Wednesday, October 15, 2008
Robert Felsburg
Bridging a gap between natural and man made materials, I seek to bring the viewer into a place where styles and techniques from different traditions are blended and become codependant of each other. The materials I have chosen for these pieces are NuGold and Cherry Wood, man made and natural. By including wood with the metal, I seek to bring a handmade and human touched feeling to the overall form. This contrasts and combines with the almost sterile industrial feeling of the metal work. The forms are derived from a mixture of traditional Japanese Origami and modern sense of Minimalist sculpture. I work with the straight lines, angles, and empty spaces in a way as to express appreciation for the material and to engage the viewer in a simple feast of shadows, rich wood colors, multi-layered views, and three dimensional appreciation.
Bifei Cao
Artist Statement
Works Name: Where am I
The series of my works include four pieces: three for ring, one for brooch, made by nickel, Sterling silver and ebony. The major techniques are soldering, making die form, chiseling. White contrasting black that is the classical color are my choice. The dimensions of most of pieces are suitable for wearing, about 7in by 1.25in.
Ladder is the primary element that matched with clouds expresses my feeling to the life around me. That’s to say, my works are language of mine. They can communicate with wearer to reflect my personal emotion. They are conceptual works and at the same time, they are also functional. Finding the connected point between function and concept, appearing abundant emotion language and forming a beautiful works is my aim.
Clouds are another visual language that performed at my works. It roots from Chinese traditional lucky clouds pattern, means floating and motivating life.
Four pieces close connecting with each other perform a series of expression of mine to recently life: Where am I.
James J. Nestor
Allowing a voyeurs view in the subconscious of their own mind. My work engages the viewer head on drawing them beyond the dimension of the work. Allowing s/he to create a personal dialogue within the images and shadows created by the piece. With emotion always comes motion, of mind body or object.

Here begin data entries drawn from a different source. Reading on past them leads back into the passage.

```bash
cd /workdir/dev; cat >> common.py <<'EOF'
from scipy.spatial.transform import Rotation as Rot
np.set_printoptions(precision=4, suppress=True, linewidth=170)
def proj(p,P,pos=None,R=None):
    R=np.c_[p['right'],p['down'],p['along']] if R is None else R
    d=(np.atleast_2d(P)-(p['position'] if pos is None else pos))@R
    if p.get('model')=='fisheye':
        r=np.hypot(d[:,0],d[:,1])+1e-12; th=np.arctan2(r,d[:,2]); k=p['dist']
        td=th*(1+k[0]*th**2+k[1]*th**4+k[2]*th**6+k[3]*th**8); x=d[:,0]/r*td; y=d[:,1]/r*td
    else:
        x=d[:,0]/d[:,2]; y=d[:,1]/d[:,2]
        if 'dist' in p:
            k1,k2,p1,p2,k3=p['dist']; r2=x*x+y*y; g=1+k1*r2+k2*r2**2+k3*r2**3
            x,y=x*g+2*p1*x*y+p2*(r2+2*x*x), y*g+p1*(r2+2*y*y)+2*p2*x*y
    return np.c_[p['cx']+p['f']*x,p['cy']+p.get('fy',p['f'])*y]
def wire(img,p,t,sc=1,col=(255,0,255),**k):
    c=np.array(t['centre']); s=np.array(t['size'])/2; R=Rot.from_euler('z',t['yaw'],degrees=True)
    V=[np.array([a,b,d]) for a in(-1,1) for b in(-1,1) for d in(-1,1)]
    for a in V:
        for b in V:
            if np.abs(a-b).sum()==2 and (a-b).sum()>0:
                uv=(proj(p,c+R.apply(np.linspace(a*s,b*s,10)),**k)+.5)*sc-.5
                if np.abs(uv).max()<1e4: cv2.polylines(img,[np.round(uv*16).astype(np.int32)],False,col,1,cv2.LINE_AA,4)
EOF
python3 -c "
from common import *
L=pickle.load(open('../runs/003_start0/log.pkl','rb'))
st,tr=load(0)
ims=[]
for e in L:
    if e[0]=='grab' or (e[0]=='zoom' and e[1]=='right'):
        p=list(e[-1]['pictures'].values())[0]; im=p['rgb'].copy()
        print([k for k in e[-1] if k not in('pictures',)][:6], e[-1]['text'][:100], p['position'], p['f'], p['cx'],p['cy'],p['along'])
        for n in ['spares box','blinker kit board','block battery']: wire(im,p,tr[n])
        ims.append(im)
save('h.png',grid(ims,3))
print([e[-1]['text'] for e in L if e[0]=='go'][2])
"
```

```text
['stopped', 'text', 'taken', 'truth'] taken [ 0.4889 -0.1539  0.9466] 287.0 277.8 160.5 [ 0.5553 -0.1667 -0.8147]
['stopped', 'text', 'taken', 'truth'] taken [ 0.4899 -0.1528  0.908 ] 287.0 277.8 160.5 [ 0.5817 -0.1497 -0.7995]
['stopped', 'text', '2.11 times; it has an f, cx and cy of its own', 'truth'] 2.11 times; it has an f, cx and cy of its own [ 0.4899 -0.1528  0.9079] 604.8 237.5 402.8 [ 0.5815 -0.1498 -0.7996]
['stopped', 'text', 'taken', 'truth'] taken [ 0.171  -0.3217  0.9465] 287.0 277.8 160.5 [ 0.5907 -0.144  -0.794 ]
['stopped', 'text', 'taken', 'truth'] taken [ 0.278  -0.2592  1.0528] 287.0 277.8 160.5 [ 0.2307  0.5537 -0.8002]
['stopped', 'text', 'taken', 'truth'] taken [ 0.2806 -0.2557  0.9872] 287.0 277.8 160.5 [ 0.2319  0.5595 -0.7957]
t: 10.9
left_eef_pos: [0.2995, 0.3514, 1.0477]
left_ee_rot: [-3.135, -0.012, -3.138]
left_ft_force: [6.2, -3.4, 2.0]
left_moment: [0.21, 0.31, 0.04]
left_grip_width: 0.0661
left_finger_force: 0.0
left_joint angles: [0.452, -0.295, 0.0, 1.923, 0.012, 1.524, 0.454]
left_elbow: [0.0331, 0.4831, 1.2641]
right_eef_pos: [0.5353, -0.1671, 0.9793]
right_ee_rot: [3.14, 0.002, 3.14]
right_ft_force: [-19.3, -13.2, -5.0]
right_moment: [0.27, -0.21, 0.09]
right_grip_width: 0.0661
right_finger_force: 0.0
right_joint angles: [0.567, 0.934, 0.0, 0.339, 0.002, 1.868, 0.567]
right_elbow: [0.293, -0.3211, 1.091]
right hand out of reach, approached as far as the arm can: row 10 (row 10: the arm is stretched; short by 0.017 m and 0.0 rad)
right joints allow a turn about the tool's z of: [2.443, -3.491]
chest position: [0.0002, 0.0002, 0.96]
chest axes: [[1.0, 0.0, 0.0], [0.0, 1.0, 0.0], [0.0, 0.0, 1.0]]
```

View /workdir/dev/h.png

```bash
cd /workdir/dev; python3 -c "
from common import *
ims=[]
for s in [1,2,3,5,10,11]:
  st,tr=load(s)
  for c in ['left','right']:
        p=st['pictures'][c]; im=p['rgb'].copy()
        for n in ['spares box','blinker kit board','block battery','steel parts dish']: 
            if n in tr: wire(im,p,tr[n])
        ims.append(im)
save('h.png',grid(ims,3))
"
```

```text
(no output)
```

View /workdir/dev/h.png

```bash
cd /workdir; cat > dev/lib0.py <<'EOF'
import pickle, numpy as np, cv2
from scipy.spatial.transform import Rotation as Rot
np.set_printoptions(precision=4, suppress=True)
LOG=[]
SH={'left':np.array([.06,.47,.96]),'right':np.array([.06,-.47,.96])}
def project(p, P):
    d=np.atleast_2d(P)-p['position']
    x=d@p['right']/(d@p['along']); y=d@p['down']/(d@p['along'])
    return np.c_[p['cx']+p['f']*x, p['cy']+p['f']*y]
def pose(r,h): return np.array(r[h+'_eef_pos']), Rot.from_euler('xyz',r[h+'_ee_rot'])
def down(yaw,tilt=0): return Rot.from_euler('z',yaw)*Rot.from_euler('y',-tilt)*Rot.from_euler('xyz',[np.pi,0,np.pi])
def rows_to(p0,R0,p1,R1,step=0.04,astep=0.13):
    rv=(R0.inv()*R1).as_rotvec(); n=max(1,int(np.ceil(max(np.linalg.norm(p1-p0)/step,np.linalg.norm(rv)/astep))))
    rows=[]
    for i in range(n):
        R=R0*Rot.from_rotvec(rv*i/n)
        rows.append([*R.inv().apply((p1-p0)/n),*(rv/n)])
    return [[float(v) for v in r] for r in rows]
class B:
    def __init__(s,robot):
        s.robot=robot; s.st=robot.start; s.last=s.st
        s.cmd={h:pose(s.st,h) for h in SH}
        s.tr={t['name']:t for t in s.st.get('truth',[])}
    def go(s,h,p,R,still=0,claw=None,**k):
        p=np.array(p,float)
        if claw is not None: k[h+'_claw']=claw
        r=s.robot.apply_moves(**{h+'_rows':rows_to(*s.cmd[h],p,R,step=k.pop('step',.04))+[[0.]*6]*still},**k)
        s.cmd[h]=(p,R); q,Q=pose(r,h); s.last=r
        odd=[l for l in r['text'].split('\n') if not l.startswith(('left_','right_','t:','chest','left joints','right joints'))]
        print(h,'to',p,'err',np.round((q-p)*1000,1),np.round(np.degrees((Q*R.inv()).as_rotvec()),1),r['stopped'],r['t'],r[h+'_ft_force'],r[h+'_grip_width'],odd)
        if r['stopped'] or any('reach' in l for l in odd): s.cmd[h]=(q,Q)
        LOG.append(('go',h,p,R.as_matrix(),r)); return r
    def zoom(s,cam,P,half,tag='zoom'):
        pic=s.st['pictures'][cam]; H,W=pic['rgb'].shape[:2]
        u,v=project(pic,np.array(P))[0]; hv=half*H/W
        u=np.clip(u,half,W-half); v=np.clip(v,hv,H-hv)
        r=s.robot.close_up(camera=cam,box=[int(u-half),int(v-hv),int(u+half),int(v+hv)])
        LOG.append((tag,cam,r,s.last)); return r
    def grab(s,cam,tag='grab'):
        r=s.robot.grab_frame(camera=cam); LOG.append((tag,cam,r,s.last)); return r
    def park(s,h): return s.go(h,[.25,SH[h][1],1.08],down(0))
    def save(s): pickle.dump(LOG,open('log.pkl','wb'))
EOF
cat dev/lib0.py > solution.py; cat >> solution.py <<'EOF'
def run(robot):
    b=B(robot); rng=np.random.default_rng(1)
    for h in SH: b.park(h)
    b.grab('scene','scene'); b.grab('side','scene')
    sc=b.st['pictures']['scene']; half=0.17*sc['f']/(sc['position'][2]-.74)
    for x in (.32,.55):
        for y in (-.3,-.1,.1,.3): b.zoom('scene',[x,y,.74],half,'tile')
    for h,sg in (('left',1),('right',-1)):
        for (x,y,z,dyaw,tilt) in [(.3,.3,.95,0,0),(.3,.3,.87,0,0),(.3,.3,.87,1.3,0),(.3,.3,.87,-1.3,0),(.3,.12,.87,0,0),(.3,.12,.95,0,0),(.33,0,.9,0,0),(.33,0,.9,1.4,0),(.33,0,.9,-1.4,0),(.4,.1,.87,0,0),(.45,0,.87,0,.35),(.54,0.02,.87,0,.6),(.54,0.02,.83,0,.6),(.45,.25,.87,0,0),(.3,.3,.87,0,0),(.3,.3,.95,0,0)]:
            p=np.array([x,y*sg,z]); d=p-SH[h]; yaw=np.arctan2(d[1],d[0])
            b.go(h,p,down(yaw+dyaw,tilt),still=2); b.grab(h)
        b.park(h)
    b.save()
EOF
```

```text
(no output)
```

I do this by using materials that are emotionless such as plaster, steel, rubber, and plastic. They carry little to no emotional value. Industrial materials that have been appropriated to form structures, skin, and bodies. Two dimensionally through photographs that are strictly editorial, quick, unedited and documentarian in their nature. Each movement whether in 3 dimensional form to 2 dimensional form is quick, deliberate, and uninhibited. James J.Nestor
Heather Thompson
Inspired by nature and the forms that occur therein, these brooches delve into the exploration of the evolving, growing movement of life. Using the brass with white pearls is an ideal medium for this piece. Through the skeleton-like qualities of the brass section of the pieces, I want to create the feeling of death and decay of the organic form while the pearls represent the seeds that would be the next generation of life. The pearls feel as though they are dispersing out of the form to continue the circle of nature, giving the new generation a chance to grow. The crocheted forms along with the corresponding stick pin showcases the rich surfaces and curvilinear components of the work. I create perfect forms in nature in my own intuitive way with the integration of form and function found in the natural world through the organic processes of growth.